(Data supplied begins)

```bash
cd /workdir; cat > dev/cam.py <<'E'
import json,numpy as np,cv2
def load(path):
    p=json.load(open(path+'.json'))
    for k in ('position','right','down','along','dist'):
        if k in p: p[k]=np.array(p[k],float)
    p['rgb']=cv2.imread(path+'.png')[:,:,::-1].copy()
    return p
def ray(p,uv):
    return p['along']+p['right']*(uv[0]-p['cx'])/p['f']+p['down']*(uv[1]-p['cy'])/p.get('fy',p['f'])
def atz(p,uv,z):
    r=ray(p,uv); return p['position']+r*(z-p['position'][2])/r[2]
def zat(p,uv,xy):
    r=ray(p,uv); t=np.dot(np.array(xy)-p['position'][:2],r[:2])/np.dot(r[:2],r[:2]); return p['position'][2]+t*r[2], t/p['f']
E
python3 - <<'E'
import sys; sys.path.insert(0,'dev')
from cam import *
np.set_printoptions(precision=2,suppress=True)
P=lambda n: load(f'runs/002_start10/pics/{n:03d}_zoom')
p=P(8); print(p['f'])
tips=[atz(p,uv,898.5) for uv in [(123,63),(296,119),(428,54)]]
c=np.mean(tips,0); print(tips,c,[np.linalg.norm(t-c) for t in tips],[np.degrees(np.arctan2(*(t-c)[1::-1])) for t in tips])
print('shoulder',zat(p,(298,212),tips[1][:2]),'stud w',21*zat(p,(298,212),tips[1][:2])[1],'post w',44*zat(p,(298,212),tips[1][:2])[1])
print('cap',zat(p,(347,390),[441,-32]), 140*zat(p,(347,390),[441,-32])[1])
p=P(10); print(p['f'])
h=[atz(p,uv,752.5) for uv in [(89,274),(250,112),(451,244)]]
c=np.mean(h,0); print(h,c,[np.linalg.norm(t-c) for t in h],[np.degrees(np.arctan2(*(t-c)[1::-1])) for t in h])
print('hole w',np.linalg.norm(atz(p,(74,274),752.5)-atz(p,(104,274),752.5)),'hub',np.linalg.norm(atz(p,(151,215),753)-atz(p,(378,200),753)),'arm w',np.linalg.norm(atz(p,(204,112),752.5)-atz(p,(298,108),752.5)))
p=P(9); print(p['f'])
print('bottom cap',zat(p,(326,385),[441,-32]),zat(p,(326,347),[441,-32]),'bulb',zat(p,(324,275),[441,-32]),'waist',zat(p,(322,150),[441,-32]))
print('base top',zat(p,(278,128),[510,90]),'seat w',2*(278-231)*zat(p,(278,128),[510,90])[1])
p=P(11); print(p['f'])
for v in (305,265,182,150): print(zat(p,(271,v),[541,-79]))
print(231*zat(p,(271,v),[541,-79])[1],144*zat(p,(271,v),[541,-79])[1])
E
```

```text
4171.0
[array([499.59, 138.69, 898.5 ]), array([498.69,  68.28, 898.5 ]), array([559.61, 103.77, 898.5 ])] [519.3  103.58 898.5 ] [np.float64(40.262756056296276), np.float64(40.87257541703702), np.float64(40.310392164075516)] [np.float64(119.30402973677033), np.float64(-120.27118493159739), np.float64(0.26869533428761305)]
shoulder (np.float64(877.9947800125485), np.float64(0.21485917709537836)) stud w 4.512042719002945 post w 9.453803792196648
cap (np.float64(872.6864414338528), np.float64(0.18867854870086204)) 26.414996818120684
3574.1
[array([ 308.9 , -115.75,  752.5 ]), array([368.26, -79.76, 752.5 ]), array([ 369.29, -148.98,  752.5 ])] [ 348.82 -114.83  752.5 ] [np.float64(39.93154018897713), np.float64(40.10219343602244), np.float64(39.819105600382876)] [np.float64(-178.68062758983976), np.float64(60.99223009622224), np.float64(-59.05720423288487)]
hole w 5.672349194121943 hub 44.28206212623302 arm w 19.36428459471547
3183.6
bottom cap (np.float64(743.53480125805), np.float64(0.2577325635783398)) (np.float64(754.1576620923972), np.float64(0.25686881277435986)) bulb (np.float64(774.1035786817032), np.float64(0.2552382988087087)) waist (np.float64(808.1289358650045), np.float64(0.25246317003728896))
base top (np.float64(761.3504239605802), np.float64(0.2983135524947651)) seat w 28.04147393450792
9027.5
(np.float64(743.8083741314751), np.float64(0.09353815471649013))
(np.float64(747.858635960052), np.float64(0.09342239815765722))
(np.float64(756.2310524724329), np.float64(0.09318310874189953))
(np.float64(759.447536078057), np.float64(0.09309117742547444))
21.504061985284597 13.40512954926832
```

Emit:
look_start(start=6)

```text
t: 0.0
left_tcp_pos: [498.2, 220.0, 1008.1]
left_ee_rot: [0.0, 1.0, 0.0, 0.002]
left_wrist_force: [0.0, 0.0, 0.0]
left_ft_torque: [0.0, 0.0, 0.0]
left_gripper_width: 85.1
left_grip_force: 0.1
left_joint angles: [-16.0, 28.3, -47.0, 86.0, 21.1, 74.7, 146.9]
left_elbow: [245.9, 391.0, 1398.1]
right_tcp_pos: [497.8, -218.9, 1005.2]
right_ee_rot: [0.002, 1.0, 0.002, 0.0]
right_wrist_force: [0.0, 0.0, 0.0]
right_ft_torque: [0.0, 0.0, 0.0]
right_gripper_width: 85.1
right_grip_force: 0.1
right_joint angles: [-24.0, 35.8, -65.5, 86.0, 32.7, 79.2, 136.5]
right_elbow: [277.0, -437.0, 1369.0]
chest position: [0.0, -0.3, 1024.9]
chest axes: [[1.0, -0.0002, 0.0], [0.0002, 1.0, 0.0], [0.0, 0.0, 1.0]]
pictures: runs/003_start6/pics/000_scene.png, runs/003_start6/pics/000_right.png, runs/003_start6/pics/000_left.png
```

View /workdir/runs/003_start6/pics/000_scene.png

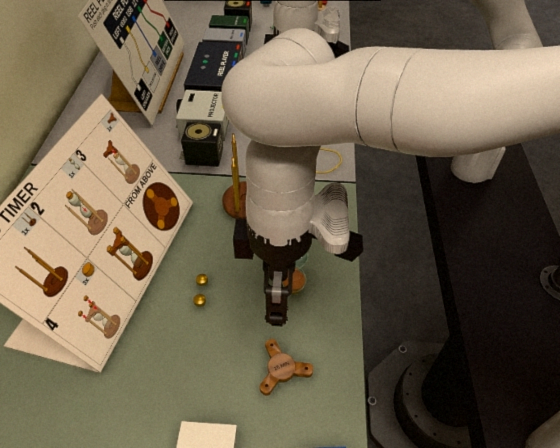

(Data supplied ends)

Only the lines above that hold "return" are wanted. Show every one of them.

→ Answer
    return p
    return p['along']+p['right']*(uv[0]-p['cx'])/p['f']+p['down']*(uv[1]-p['cy'])/p.get('fy',p['f'])
    r=ray(p,uv); return p['position']+r*(z-p['position'][2])/r[2]
    r=ray(p,uv); t=np.dot(np.array(xy)-p['position'][:2],r[:2])/np.dot(r[:2],r[:2]); return p['position'][2]+t*r[2], t/p['f']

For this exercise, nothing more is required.